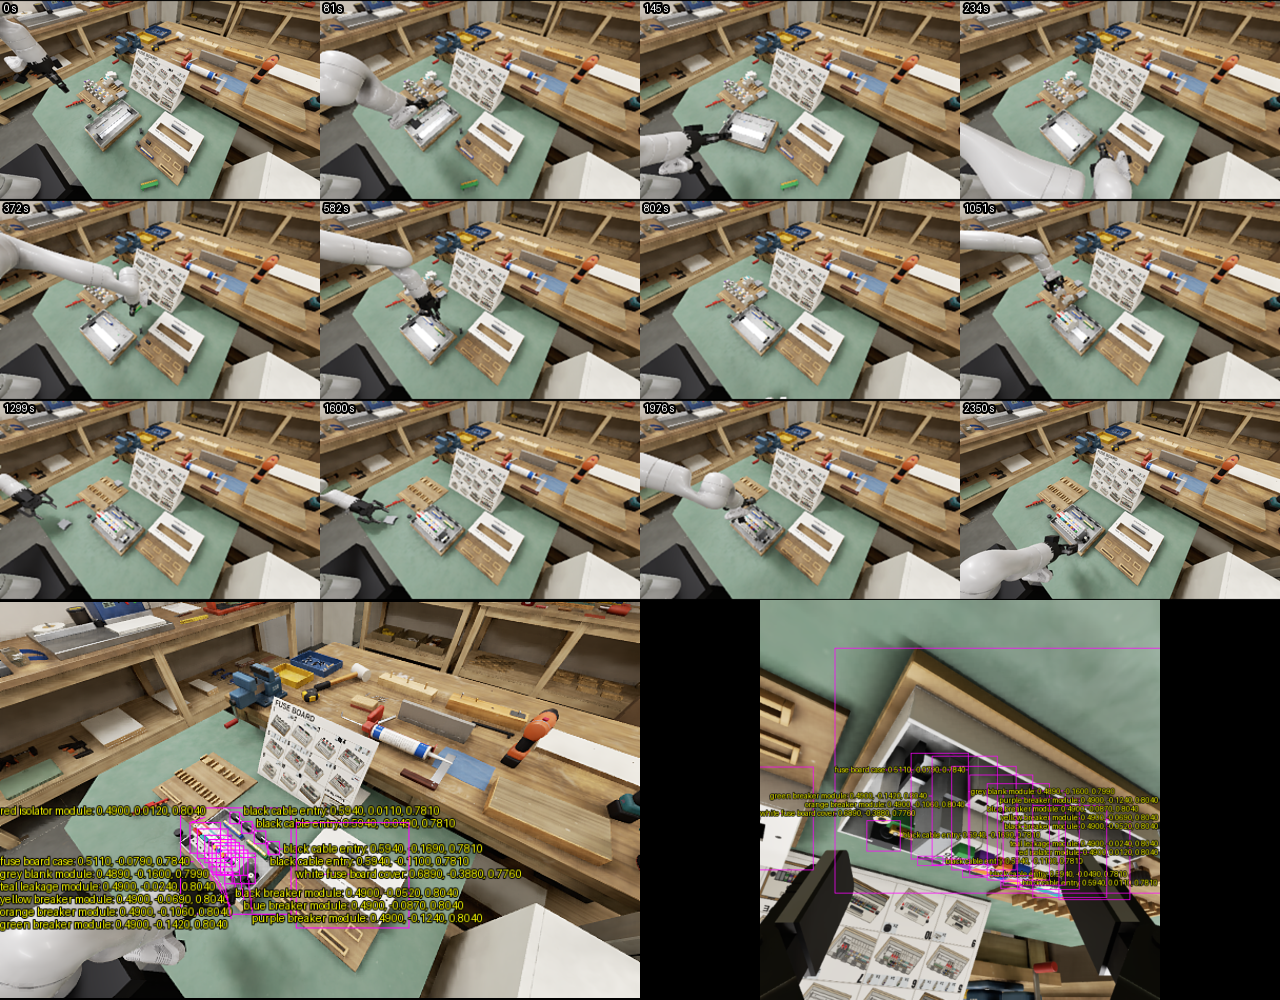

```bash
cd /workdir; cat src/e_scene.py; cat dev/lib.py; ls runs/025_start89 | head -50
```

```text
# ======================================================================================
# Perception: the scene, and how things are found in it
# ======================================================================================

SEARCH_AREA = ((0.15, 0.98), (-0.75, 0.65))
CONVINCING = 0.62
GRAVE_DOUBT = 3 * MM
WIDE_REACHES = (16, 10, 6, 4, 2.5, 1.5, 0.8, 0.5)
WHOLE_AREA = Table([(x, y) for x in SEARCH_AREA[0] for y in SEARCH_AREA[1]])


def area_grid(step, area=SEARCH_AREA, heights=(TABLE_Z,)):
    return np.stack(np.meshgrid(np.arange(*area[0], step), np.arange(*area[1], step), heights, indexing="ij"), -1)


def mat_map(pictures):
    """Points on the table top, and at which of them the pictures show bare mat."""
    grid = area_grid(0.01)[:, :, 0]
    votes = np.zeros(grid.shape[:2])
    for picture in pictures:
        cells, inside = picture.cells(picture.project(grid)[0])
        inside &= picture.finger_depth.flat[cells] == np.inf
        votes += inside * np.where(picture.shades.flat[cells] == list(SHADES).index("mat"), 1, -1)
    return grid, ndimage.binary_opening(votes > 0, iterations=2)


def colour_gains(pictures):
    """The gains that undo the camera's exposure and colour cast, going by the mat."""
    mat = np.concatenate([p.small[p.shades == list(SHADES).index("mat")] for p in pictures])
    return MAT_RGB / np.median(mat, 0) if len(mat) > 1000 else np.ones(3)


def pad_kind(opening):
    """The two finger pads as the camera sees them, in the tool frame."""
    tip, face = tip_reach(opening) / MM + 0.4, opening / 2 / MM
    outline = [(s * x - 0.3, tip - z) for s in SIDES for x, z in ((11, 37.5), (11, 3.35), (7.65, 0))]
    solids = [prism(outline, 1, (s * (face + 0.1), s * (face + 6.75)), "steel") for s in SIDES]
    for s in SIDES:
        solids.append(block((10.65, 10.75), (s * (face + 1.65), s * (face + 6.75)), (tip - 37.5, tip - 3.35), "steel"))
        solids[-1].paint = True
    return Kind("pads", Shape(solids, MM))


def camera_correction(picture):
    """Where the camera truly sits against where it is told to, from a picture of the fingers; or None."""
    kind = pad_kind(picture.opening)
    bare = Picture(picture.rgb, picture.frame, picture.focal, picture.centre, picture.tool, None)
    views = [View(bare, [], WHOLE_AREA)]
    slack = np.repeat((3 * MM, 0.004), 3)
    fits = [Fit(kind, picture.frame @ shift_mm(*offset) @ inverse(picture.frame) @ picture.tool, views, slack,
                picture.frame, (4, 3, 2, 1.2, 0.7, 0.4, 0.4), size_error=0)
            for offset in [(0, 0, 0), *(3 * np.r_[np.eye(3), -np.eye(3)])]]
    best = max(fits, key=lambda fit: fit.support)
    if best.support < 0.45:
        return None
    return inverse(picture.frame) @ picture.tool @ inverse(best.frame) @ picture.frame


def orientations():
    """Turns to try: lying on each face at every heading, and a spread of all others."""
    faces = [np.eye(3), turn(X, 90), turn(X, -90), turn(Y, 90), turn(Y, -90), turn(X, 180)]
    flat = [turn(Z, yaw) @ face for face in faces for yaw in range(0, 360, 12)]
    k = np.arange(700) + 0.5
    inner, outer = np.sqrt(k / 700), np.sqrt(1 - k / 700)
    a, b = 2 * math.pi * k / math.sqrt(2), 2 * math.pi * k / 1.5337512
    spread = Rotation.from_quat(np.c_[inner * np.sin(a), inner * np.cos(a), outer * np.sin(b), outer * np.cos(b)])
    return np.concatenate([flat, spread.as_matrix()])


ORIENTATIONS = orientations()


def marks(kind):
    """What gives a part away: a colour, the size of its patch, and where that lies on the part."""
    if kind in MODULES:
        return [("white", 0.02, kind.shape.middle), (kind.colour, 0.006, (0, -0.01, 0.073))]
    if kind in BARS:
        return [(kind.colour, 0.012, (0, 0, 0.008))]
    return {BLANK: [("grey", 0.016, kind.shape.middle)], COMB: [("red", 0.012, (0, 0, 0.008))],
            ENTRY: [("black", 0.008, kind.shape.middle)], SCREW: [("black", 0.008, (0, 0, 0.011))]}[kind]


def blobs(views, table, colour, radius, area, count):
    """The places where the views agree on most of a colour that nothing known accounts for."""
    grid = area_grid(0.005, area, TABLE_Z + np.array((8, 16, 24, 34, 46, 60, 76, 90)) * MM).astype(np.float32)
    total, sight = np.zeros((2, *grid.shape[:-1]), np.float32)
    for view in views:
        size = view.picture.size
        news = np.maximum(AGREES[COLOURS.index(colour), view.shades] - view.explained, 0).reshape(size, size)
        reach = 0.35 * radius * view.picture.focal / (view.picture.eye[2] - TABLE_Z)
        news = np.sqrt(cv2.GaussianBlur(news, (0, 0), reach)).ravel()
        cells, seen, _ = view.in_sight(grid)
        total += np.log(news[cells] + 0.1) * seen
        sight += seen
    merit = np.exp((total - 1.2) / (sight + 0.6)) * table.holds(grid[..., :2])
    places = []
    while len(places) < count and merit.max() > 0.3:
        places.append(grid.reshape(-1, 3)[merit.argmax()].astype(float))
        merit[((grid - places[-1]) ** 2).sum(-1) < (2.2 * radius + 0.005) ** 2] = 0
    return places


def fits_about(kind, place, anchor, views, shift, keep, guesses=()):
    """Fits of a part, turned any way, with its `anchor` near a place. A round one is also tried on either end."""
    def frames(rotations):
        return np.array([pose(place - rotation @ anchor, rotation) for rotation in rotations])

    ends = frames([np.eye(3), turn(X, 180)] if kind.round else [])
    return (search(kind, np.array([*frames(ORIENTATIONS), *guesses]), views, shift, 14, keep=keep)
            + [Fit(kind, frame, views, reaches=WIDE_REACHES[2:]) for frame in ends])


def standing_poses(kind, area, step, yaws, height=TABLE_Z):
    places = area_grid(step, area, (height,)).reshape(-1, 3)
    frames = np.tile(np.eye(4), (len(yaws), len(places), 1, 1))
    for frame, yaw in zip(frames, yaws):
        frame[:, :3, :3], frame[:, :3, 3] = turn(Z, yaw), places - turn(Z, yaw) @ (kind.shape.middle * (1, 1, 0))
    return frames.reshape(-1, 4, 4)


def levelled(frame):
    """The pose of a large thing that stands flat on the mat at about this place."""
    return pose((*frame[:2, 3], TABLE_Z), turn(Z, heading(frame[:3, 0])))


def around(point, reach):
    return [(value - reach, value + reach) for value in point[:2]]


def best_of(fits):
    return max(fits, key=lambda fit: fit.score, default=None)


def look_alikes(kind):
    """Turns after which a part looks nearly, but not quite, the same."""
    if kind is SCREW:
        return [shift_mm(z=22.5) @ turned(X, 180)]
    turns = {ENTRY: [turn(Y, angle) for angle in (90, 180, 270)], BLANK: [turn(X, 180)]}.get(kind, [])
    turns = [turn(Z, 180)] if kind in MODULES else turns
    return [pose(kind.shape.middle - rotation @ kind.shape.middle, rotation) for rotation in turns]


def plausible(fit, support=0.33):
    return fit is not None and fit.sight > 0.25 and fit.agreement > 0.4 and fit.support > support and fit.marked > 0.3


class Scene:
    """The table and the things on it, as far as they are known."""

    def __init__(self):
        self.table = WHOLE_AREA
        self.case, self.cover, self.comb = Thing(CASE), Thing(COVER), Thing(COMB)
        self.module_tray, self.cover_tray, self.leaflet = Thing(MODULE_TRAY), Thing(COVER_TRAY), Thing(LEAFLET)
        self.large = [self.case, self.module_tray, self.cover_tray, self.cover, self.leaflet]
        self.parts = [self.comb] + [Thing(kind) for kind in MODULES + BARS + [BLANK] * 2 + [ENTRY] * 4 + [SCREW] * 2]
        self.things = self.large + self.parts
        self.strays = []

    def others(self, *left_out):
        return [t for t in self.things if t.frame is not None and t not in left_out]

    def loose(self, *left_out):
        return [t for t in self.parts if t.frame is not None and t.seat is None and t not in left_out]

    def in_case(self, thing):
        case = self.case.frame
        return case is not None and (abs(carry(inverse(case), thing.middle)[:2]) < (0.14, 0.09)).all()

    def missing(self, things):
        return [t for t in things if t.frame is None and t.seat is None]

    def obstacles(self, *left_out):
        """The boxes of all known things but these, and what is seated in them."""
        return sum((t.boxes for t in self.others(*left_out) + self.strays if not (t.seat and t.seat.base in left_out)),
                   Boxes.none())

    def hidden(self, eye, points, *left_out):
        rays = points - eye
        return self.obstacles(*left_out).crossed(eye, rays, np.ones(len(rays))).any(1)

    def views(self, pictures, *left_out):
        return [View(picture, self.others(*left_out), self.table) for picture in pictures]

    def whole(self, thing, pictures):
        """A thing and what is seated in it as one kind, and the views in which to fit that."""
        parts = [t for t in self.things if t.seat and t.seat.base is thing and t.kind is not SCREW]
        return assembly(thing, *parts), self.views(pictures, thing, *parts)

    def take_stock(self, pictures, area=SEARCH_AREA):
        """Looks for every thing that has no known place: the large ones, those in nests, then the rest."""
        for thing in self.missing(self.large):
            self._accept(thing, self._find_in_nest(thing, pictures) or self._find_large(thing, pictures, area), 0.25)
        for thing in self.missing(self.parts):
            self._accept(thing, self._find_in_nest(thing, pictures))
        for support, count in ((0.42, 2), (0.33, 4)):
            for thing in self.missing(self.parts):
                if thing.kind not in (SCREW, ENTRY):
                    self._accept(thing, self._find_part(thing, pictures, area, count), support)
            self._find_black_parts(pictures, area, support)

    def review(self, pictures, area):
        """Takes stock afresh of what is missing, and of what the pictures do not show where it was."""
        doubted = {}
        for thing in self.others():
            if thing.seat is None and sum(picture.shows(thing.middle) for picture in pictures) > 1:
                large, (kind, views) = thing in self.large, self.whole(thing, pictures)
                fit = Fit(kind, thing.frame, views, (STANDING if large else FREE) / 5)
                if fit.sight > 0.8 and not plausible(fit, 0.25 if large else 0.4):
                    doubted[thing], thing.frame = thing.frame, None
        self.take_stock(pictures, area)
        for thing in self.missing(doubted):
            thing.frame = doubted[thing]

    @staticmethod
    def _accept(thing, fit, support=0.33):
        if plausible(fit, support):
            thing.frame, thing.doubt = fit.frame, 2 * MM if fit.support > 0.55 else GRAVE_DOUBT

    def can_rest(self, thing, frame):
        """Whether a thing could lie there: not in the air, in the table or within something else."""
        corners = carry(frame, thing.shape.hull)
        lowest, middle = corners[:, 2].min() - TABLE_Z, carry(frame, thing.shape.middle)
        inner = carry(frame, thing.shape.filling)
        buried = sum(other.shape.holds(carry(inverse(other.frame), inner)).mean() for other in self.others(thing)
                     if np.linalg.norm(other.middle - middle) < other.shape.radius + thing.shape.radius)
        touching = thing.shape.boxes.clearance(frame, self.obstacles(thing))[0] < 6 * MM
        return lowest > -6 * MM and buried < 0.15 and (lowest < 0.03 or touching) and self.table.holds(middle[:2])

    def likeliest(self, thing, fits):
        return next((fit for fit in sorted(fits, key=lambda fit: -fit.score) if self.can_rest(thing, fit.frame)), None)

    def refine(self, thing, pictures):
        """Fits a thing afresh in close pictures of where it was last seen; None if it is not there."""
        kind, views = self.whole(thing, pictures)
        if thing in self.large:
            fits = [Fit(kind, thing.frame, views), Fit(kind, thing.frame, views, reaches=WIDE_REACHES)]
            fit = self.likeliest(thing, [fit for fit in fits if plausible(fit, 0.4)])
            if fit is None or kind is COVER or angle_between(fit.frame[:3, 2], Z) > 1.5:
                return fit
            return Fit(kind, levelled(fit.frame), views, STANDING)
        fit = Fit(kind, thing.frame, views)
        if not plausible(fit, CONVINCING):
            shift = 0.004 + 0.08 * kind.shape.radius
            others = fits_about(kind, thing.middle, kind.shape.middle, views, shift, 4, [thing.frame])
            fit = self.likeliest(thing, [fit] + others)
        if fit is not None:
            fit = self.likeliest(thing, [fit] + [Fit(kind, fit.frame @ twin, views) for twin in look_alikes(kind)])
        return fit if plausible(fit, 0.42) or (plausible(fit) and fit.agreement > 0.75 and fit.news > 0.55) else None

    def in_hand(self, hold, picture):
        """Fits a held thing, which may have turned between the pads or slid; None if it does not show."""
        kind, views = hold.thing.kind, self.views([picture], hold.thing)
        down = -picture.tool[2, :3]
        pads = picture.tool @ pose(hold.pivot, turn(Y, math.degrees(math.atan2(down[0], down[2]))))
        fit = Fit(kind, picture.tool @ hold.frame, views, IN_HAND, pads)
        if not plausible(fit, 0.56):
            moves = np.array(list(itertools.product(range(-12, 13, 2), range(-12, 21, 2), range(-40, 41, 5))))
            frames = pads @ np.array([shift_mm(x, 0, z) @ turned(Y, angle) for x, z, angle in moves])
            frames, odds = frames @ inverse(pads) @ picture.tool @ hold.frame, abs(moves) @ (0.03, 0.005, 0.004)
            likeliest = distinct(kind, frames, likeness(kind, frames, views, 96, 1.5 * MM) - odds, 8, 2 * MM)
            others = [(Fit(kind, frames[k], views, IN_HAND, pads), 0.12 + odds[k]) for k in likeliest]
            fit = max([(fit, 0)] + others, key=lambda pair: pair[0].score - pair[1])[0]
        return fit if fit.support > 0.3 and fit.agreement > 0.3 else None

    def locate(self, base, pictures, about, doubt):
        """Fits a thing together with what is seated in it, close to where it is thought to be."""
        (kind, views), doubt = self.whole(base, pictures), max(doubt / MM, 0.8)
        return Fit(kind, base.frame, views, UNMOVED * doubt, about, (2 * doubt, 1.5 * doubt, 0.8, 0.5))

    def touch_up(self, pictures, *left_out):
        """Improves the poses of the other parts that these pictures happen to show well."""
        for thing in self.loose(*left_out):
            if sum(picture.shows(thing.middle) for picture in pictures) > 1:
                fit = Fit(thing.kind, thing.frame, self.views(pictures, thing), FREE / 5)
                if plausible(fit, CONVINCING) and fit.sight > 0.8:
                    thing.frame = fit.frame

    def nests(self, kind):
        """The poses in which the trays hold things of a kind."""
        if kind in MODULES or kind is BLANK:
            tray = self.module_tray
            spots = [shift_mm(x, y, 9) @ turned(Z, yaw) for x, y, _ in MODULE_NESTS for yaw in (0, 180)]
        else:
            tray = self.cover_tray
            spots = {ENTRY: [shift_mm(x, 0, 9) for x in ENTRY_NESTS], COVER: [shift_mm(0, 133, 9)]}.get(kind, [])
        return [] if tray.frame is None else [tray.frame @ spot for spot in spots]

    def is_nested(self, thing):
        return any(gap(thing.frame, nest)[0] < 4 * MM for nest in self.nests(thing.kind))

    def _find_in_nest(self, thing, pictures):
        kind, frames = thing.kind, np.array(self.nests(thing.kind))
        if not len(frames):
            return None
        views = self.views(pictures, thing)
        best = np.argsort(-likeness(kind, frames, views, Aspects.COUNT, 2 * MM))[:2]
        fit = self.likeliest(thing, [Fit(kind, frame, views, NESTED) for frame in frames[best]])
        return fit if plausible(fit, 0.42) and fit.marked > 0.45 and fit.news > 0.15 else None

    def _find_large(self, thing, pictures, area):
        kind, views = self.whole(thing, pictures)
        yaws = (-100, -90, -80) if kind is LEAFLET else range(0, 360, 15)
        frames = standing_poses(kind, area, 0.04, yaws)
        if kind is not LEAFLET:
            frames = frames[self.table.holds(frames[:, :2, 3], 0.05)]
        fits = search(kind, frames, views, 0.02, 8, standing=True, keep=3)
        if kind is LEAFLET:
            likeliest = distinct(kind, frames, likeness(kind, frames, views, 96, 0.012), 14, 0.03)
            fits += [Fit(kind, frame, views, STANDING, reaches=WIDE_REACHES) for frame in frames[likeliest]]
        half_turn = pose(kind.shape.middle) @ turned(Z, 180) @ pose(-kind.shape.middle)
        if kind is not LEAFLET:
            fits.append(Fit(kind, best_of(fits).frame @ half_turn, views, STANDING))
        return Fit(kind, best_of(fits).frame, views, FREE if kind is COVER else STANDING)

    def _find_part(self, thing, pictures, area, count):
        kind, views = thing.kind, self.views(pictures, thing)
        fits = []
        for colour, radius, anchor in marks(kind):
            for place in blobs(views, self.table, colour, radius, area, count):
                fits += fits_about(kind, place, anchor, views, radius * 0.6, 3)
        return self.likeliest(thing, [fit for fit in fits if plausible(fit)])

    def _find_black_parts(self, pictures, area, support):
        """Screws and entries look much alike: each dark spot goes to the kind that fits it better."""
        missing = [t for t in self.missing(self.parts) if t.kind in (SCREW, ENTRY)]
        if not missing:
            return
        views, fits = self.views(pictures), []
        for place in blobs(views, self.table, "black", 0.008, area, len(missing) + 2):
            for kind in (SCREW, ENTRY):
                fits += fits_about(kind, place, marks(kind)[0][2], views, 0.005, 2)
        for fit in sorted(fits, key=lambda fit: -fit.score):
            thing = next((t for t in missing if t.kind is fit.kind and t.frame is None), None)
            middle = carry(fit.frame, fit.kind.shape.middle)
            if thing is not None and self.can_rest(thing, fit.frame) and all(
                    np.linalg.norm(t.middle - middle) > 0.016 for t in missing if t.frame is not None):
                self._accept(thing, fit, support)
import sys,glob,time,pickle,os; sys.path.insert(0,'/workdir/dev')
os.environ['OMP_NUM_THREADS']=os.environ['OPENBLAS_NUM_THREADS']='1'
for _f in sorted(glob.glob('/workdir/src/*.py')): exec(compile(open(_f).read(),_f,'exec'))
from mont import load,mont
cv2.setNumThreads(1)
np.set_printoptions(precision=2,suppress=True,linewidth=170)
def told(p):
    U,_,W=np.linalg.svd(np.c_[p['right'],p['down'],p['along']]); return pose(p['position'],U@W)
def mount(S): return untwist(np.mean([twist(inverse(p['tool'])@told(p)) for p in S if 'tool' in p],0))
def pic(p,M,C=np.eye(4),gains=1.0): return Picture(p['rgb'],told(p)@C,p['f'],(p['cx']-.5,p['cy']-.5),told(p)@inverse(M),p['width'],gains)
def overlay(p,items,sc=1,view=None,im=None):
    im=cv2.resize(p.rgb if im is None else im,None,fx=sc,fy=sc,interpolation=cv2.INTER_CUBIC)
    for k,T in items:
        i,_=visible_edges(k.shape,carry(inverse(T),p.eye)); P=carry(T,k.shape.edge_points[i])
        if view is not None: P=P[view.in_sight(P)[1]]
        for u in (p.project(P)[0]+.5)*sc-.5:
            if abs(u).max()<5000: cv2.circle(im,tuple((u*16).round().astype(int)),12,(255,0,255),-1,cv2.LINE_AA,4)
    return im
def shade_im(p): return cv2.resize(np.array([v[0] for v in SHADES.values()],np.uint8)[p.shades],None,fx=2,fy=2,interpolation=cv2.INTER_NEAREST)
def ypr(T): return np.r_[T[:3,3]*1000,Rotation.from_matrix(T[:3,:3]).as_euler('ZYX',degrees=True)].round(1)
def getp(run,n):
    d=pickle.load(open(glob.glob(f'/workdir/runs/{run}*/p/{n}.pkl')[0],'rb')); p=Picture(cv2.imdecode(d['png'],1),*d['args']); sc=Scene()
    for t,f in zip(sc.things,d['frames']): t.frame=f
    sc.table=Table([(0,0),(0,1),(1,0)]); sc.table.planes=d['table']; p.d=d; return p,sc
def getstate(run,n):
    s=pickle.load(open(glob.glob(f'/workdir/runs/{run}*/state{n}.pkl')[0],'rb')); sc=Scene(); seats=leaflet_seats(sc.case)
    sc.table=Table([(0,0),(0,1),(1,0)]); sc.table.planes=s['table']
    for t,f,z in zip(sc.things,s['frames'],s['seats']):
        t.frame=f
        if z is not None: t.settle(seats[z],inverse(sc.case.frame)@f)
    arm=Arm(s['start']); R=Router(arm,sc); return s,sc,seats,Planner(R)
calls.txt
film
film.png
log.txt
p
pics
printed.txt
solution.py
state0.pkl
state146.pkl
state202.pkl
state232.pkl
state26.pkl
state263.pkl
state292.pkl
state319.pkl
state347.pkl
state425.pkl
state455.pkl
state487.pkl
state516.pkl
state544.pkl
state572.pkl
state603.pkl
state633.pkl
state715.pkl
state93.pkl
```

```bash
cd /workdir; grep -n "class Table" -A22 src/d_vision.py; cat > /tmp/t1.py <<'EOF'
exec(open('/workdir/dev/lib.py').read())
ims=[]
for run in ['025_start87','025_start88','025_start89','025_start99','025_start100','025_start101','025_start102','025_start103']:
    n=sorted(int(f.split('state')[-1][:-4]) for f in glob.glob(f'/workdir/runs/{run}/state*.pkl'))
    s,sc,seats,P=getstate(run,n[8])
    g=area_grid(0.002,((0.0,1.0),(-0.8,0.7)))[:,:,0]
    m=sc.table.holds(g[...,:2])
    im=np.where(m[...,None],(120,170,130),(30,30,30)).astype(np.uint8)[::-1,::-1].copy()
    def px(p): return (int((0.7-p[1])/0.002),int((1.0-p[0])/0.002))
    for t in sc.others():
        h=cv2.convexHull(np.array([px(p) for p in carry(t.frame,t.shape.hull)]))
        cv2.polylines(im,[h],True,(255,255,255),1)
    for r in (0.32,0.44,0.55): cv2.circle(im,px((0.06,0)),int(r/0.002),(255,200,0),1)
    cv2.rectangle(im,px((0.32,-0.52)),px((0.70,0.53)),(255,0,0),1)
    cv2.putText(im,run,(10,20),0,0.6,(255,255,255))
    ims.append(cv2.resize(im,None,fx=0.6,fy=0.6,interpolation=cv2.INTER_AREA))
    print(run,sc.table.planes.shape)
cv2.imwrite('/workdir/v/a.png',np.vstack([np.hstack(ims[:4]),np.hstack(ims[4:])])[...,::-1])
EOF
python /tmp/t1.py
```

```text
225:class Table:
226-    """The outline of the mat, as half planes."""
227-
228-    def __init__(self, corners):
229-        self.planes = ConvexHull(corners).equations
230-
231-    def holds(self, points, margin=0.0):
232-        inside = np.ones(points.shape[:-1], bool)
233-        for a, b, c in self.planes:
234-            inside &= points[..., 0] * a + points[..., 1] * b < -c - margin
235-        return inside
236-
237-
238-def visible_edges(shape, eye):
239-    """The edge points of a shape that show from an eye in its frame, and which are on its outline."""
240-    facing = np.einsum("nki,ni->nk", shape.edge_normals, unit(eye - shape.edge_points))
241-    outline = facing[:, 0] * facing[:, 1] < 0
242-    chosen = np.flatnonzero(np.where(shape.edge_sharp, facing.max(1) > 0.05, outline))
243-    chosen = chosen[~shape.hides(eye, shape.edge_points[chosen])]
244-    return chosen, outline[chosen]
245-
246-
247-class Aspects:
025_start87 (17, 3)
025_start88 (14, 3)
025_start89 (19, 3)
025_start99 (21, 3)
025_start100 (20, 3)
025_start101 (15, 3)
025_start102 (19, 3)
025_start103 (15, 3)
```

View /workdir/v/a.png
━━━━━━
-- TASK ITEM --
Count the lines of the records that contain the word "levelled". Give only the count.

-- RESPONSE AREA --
2